Estudantes prejudicados por condições climáticas, problemas logísticos ou alocados em locais de prova a uma distância superior à prevista no edital (30 quilômetros) poderão solicitar a reaplicação das provas nos dias 12 e 13 de dezembro. Aqueles que apresentarem problemas de saúde também têm direito a essa possibilidade, com o requerimento disponibilizado pelo Inep.

A coletiva também abordou as investigações em torno da imagem de uma prova de redação do Enem 2023 que circulou nas redes sociais e grupos do WhatsApp durante o dia. A Polícia Federal foi acionada para investigar o caso, que envolveu a divulgação de fotos da prova antes do horário permitido para saída, constituindo uma infração segundo as regras do Enem.

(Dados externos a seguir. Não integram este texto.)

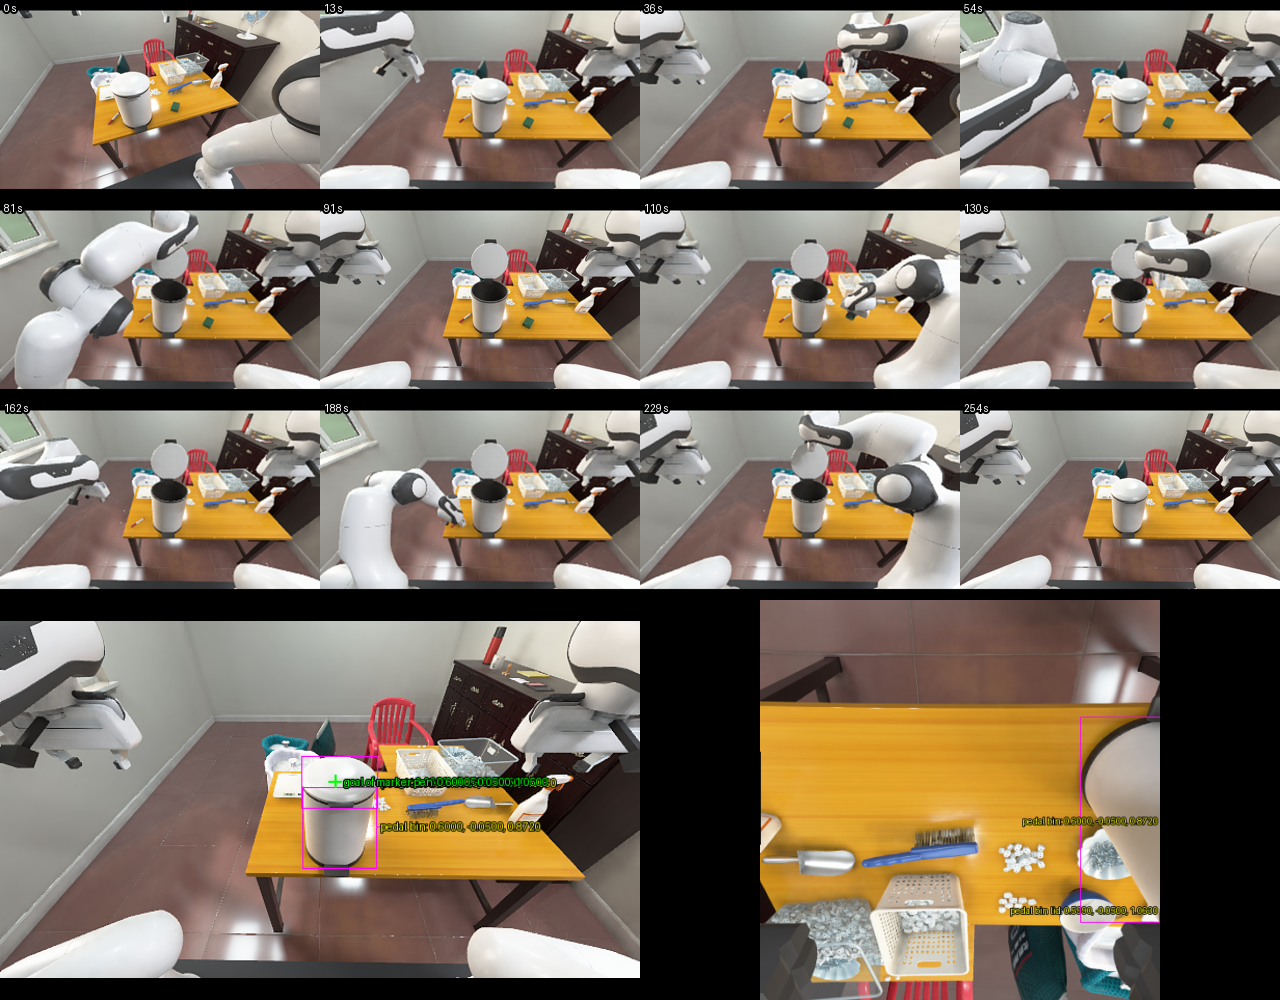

O Enem é uma importante porta de entrada para instituições de ensino superior no Brasil e em Portugal, ocorrendo em duas etapas consecutivas (5 e 12 de novembro). Seu resultado é utilizado para ingresso em universidades públicas via Sistema de Seleção Unificada (Sisu) ou para bolsas em universidades privadas pelo Programa Universidade Para Todos (Prouni). Além disso, o exame é requisito para acesso ao Fundo de Financiamento Estudantil (Fies) do Ministério da Educação (MEC). Dos mais de 3,9 milhões de inscritos, a maioria (48,2%) já concluiu o ensino médio, enquanto 35,6% devem finalizá-lo em 2023. Existem também participantes que, como treineiros, buscam testar seus conhecimentos mesmo sem ter concluído o ensino médio.